Official data, media reports and anecdotal evidence show that India is heading towards a full blown national health care crisis. India is setting a daily record of new coronavirus infections for the last several weeks and yesterday it stood at 1,84,372, pushing the total tally of cases to 1,38,73,825 and active cases at over 1.3 million.
These statistics are alarming but do not reflect the enormity of the crisis, nor do they indicate the scale of suffering of people.
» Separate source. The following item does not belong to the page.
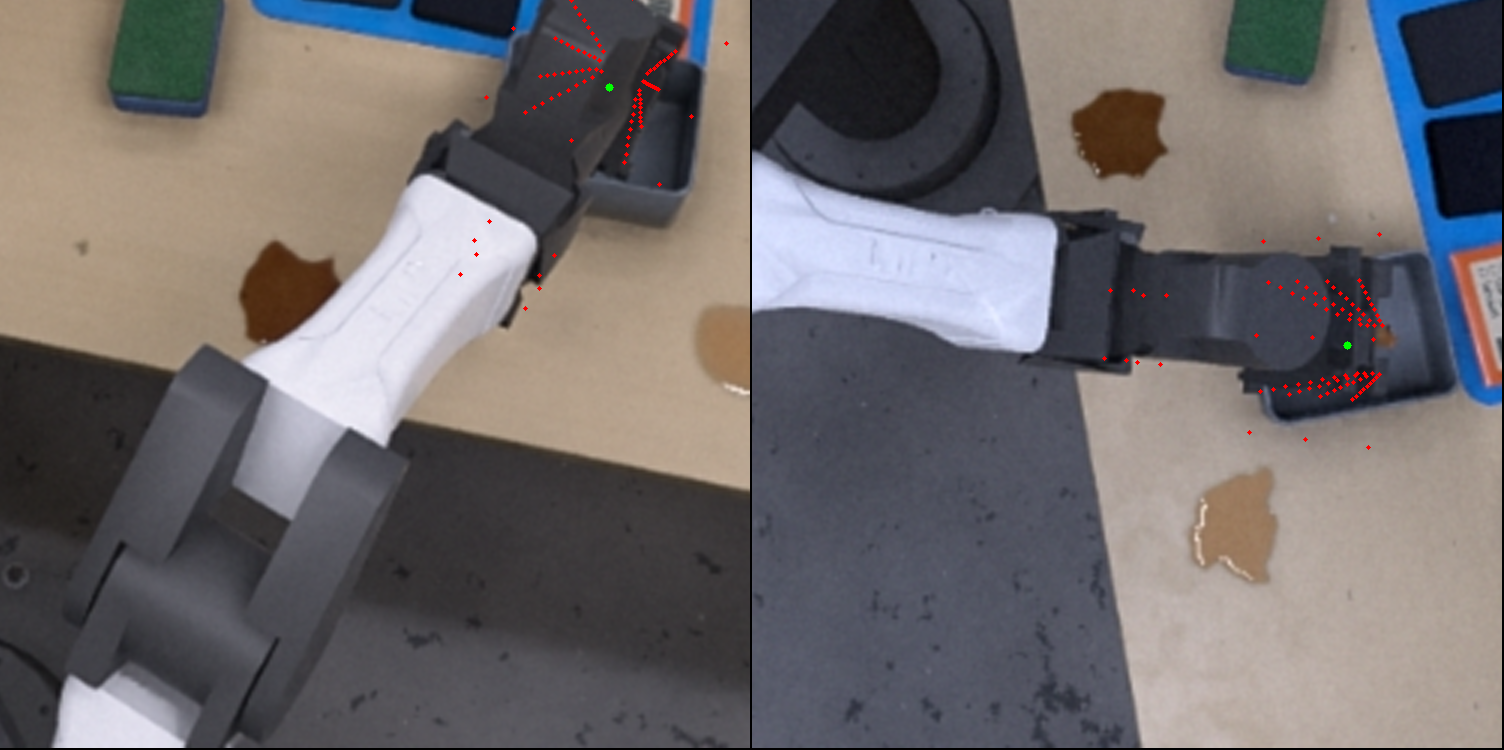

Long queues of ambulances outside public hospitals, shortages of hospital beds, oxygen and medicines and long waiting time for funeral at crematoriums and graveyards are indicative of the tremendous stress this pandemic is causing on the society and health care machinery.
Due to the sheer number of people acquiring infection and becoming sick, denial of health care is becoming routine even in big cities of Mumbai, Pune, Surat, New Delhi and others.
It is increasingly becoming clear that a big crisis is on the horizon, what no one can say is how to avert it. As cases continue to grow daily at the rate of over five per cent, today’s number may possibly double in the next 20 days, compounding a crisis that may simply go out of control
Uddhav Thackeray, Chief Minister of Maharashtra, the worst affected state, appeared on TV on Tuesday and imposed curfew in India’s financial capital Mumbai and other cities, pleading with army to manage supply of oxygen and medicines.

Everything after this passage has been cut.